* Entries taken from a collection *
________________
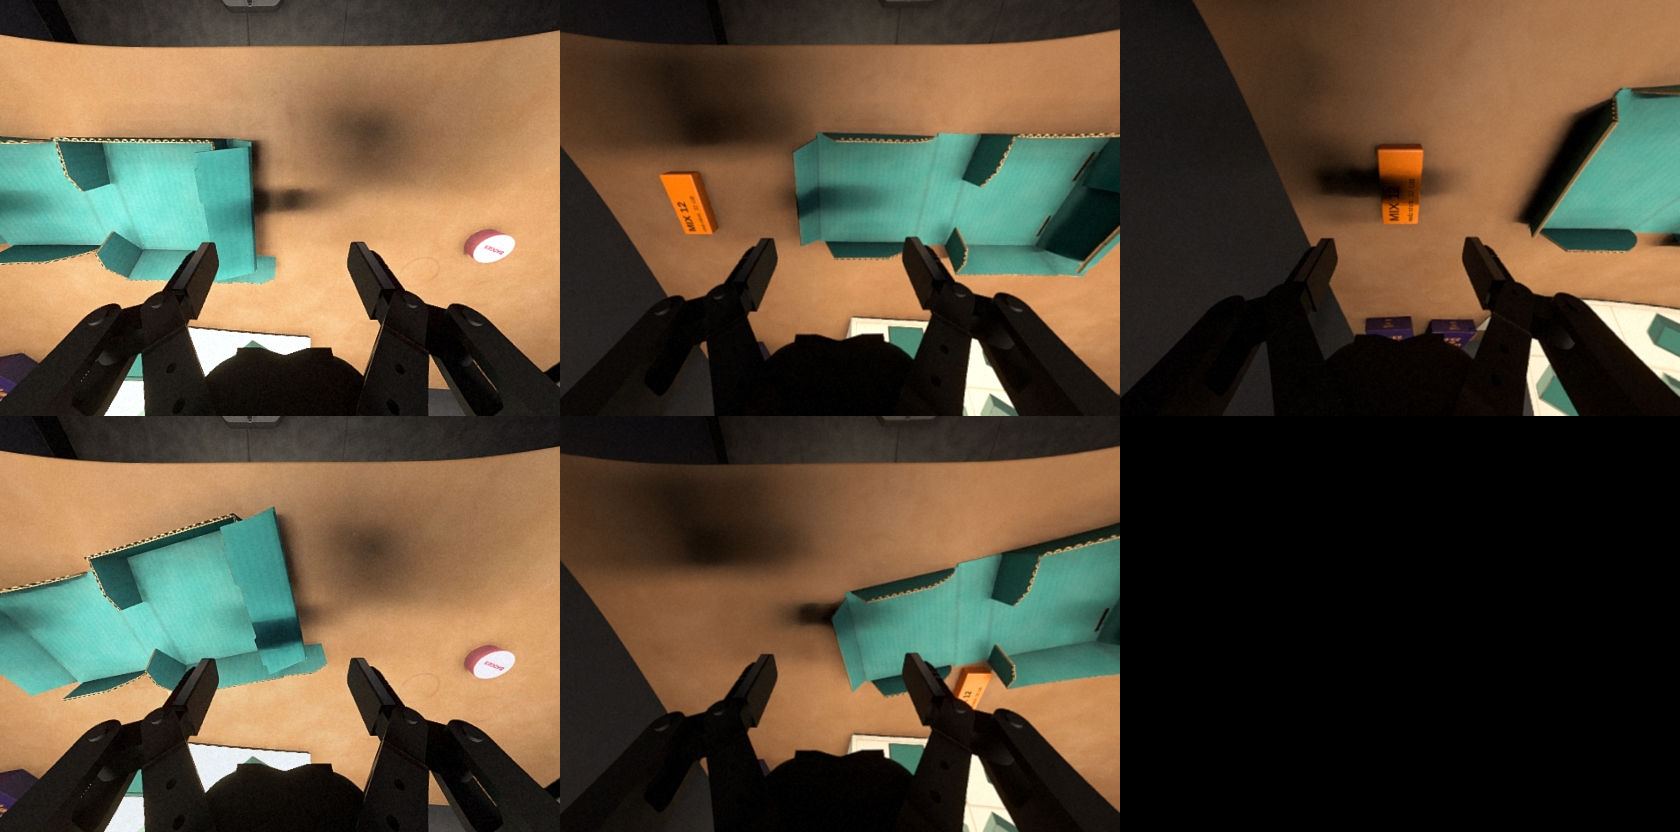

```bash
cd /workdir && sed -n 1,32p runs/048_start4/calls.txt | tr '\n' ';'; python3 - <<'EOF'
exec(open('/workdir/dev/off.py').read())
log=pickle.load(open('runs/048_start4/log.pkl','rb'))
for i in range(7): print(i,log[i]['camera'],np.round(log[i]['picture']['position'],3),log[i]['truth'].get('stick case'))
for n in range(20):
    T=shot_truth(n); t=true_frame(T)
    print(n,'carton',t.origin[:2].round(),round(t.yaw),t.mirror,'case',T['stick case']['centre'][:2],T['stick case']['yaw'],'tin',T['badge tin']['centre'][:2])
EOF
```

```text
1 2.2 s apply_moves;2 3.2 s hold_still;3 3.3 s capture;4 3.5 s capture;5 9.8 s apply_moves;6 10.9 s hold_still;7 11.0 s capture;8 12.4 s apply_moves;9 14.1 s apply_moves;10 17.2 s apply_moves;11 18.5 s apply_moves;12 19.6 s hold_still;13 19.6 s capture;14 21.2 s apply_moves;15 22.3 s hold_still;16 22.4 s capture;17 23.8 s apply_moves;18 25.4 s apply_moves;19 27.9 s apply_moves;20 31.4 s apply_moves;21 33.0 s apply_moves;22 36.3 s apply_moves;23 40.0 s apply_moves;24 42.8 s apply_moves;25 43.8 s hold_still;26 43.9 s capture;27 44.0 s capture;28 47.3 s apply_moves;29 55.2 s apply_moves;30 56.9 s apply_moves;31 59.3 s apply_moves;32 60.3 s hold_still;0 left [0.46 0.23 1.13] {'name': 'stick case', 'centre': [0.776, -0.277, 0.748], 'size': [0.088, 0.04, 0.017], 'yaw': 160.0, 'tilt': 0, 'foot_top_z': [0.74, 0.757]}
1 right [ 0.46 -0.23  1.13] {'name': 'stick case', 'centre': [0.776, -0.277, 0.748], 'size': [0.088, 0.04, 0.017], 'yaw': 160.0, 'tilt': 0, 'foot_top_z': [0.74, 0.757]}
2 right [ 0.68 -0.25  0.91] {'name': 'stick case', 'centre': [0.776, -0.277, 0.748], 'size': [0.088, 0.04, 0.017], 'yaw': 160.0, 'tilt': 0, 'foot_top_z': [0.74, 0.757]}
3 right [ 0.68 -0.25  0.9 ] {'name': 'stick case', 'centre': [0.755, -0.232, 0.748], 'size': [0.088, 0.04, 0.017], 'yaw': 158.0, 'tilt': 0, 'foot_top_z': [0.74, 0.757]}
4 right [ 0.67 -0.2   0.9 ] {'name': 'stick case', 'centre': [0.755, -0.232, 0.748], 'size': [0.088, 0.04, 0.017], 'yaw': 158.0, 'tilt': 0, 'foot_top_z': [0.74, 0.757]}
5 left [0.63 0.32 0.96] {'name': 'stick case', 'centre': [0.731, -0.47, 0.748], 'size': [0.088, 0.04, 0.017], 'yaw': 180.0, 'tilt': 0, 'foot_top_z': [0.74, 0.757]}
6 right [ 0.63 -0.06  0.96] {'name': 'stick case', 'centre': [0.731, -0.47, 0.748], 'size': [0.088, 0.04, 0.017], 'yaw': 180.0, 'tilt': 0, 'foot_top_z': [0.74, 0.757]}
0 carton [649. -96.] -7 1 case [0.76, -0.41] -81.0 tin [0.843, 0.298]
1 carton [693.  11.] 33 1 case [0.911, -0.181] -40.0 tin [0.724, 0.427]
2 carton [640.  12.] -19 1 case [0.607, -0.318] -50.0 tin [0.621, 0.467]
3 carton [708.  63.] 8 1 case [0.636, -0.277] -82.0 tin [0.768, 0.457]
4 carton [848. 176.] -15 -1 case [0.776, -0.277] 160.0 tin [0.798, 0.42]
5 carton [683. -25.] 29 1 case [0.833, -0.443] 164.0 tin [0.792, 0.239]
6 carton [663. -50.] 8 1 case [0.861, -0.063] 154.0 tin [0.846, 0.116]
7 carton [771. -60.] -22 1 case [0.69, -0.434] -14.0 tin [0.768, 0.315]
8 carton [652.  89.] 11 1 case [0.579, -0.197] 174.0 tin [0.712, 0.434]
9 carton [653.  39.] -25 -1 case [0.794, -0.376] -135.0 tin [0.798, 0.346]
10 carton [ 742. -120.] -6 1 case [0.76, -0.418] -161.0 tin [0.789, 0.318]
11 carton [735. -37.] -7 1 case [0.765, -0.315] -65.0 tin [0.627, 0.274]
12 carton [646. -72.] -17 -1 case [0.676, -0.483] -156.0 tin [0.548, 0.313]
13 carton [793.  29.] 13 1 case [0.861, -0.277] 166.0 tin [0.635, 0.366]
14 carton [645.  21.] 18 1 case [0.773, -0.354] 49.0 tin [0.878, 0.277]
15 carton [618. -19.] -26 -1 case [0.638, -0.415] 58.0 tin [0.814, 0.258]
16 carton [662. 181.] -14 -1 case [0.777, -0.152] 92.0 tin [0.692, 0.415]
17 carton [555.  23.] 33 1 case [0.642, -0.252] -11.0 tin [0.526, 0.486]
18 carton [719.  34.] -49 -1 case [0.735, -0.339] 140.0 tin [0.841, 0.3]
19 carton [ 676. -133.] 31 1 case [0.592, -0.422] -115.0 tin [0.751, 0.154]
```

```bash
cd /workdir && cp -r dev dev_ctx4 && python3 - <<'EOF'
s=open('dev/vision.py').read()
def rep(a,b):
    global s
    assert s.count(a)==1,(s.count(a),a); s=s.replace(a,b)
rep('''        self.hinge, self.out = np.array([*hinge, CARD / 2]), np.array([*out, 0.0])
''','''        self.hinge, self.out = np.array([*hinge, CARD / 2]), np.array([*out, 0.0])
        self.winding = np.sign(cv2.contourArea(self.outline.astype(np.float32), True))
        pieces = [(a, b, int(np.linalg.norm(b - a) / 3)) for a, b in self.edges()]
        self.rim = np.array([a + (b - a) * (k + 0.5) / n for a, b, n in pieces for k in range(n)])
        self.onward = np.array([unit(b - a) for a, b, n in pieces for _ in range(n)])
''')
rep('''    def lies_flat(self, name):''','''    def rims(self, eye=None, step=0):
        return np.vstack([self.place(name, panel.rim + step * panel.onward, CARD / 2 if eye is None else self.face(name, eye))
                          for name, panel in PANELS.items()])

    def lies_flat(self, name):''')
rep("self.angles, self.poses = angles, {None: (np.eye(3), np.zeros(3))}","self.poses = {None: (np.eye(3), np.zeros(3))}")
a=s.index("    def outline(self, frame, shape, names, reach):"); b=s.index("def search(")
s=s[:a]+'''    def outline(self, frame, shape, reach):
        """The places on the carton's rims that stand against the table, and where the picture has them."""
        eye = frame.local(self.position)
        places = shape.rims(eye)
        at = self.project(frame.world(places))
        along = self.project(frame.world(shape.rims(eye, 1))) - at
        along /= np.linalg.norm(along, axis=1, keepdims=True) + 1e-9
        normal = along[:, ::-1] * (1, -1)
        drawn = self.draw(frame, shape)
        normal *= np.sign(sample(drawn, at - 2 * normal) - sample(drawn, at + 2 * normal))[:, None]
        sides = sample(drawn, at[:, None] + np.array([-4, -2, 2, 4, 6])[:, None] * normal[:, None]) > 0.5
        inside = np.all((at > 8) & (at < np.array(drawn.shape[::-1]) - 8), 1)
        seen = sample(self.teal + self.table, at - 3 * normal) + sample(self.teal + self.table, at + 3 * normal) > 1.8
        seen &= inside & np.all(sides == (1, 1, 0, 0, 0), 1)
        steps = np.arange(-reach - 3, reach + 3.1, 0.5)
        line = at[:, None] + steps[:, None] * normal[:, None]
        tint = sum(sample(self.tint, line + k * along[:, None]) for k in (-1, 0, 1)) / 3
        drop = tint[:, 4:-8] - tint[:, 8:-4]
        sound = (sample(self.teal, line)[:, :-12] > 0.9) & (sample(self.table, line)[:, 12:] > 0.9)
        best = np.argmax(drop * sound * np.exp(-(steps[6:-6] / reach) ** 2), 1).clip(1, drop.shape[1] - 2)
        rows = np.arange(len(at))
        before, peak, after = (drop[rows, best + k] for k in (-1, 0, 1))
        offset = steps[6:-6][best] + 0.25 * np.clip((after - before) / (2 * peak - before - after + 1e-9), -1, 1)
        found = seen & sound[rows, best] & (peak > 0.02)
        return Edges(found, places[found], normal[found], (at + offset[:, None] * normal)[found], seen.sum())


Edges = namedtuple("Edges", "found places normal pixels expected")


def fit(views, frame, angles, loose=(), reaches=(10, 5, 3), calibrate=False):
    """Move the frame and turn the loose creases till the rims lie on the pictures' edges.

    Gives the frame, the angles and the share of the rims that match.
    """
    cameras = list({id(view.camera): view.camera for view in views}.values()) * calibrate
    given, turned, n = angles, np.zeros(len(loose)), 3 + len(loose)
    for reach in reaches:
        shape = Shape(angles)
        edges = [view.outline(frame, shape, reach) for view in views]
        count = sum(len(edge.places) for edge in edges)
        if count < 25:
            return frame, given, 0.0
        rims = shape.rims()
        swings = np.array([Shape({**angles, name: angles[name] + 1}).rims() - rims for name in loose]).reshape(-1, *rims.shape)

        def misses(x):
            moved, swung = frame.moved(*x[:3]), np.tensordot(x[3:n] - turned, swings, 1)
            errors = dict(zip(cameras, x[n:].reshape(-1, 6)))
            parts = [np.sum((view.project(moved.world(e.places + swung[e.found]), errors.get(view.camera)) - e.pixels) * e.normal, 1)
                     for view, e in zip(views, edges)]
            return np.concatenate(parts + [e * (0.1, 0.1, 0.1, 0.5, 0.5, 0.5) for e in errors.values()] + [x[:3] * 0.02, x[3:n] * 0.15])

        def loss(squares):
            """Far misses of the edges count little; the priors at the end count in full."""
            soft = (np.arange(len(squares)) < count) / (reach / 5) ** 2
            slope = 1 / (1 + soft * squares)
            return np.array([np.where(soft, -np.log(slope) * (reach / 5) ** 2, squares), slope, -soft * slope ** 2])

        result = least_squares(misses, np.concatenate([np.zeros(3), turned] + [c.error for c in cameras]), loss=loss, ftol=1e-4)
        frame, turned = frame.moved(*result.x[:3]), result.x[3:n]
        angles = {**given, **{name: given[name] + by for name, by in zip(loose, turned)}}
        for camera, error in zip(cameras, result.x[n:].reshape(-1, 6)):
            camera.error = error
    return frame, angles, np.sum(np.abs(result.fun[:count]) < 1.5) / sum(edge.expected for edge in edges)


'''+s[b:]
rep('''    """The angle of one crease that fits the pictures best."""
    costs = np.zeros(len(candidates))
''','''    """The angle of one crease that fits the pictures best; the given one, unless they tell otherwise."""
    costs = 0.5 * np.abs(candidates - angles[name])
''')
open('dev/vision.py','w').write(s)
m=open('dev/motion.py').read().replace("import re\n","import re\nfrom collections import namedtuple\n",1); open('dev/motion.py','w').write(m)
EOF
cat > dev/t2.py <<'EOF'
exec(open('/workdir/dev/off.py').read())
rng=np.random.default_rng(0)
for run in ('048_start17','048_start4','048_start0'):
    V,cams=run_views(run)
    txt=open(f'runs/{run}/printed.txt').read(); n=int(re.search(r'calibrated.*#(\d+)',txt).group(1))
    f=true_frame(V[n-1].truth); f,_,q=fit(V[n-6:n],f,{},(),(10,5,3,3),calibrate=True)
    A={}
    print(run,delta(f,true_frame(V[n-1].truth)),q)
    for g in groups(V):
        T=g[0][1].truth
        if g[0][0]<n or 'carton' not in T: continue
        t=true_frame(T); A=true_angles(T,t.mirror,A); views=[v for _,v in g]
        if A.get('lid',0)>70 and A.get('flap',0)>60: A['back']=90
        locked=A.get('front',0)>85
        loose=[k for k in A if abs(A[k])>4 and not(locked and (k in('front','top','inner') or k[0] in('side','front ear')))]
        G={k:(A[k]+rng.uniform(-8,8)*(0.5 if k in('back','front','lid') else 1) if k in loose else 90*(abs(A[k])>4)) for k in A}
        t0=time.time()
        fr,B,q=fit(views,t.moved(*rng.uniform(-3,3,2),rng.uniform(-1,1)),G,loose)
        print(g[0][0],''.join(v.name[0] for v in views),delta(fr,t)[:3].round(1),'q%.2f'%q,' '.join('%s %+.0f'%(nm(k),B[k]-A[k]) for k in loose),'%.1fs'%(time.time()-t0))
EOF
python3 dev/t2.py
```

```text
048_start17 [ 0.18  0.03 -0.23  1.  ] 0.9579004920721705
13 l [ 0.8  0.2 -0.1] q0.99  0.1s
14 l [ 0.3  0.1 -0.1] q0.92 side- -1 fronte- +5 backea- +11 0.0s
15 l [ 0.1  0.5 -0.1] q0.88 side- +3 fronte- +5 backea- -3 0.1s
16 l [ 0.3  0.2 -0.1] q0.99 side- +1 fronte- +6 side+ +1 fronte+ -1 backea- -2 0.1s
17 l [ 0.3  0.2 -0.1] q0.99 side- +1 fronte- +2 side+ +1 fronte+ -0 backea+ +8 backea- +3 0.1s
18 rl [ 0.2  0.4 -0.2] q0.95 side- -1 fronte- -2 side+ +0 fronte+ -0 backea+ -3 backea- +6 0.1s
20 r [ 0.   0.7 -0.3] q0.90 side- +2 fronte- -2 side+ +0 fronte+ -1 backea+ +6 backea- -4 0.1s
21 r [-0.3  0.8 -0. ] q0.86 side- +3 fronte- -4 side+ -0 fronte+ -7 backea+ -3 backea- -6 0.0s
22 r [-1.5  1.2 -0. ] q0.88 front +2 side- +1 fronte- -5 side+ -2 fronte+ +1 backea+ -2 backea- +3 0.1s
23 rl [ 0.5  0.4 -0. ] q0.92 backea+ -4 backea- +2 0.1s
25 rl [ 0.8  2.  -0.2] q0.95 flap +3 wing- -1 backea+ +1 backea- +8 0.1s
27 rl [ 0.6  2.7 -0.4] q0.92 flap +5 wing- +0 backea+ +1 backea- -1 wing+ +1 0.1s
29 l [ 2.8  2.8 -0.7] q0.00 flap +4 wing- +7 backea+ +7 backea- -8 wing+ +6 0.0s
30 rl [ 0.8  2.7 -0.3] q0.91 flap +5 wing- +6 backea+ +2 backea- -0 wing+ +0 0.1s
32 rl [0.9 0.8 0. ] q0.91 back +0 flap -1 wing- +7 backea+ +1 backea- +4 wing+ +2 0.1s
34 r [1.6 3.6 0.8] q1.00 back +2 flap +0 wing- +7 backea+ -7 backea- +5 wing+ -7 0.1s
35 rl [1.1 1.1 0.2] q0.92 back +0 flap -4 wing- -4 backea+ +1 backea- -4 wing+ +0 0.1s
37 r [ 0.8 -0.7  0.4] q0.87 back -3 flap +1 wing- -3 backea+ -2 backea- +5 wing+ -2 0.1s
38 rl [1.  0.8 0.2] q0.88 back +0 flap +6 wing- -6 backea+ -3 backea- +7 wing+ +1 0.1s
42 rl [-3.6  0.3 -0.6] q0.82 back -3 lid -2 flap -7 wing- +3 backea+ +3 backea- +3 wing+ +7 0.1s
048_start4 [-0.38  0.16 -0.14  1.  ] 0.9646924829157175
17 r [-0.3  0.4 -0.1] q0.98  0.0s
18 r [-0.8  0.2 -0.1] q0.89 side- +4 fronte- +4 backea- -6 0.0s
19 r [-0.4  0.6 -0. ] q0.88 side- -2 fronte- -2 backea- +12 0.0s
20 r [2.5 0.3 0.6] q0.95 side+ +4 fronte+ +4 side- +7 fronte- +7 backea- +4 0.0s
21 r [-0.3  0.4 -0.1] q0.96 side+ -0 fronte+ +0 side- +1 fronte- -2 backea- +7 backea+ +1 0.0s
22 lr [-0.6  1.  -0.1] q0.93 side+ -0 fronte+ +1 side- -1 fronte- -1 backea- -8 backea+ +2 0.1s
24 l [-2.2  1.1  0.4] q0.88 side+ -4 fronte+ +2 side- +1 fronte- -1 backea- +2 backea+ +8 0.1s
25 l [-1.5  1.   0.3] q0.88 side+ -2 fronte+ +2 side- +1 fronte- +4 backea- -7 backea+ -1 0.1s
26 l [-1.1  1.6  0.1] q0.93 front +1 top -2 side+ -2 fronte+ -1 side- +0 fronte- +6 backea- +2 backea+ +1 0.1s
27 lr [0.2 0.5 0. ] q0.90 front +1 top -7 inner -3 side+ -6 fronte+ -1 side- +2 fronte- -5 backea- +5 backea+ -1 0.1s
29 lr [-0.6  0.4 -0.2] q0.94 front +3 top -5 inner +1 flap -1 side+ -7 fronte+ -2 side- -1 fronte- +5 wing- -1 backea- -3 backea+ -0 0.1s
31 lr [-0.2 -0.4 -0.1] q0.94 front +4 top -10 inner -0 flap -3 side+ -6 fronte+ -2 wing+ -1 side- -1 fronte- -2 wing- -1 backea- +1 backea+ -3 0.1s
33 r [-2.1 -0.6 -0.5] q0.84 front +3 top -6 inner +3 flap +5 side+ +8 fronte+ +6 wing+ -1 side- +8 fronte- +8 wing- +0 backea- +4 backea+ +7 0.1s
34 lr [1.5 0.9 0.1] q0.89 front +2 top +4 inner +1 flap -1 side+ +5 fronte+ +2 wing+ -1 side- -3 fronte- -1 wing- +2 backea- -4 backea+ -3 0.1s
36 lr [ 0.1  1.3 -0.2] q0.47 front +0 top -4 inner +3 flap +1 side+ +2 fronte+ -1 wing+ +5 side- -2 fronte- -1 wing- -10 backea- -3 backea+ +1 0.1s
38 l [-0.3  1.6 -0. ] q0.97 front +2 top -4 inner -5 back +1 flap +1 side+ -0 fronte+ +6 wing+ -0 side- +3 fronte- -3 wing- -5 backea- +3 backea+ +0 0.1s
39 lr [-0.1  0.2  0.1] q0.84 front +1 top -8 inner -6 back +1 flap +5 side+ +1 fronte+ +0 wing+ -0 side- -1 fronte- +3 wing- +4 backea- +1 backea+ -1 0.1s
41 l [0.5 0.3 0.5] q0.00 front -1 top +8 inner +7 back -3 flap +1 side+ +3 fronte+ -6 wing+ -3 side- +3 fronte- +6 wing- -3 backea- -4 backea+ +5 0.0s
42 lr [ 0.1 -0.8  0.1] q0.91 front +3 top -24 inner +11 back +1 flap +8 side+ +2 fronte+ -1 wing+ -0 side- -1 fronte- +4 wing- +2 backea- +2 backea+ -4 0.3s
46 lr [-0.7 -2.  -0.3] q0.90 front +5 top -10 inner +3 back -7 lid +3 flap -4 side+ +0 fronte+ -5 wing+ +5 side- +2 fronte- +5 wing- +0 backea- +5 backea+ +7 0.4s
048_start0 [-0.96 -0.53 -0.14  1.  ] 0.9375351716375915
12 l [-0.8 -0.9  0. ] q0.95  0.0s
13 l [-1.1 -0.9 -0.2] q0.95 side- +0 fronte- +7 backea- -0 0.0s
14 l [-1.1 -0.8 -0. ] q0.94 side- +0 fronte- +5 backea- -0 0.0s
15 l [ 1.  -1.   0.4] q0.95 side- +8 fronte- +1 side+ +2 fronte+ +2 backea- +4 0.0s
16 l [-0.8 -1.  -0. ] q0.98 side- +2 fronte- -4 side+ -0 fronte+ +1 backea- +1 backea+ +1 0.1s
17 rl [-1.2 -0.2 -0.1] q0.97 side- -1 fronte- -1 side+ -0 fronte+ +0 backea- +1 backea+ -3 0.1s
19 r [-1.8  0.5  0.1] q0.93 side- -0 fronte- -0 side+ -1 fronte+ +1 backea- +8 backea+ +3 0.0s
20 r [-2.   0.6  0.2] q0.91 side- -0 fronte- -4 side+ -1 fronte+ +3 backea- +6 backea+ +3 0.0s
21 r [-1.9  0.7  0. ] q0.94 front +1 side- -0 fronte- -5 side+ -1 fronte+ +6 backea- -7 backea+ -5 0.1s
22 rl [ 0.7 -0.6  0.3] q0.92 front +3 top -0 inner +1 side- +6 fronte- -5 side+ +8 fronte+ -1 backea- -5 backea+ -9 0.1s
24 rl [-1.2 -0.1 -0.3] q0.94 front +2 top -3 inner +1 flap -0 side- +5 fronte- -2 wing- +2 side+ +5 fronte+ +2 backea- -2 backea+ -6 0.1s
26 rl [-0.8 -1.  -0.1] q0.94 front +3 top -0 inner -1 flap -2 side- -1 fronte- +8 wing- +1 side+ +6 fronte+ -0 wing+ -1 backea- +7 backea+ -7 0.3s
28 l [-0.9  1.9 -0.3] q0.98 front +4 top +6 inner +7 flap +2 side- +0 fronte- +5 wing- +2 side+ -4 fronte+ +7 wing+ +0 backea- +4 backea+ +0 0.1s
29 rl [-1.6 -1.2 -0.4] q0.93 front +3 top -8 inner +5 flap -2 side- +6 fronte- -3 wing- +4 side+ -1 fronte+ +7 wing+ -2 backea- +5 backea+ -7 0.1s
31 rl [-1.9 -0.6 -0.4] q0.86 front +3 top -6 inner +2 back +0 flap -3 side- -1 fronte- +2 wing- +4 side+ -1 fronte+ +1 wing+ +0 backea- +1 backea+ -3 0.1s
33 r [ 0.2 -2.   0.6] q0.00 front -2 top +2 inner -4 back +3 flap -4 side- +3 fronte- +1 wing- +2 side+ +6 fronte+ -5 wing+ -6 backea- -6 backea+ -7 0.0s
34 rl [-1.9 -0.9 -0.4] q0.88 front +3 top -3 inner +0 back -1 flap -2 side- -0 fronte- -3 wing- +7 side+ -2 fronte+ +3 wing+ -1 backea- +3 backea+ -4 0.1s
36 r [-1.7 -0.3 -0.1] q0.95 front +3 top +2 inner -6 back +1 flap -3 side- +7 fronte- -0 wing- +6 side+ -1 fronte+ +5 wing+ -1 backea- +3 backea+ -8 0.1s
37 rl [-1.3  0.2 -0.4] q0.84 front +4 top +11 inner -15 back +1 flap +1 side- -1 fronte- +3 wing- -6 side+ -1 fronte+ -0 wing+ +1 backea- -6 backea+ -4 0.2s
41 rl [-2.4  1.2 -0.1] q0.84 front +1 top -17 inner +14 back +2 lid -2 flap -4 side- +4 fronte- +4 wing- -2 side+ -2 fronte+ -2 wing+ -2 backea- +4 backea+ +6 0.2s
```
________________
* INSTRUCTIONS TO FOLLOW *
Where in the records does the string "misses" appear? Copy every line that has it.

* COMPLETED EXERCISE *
        def misses(x):
            """Far misses of the edges count little; the priors at the end count in full."""
        result = least_squares(misses, np.concatenate([np.zeros(3), turned] + [c.error for c in cameras]), loss=loss, ftol=1e-4)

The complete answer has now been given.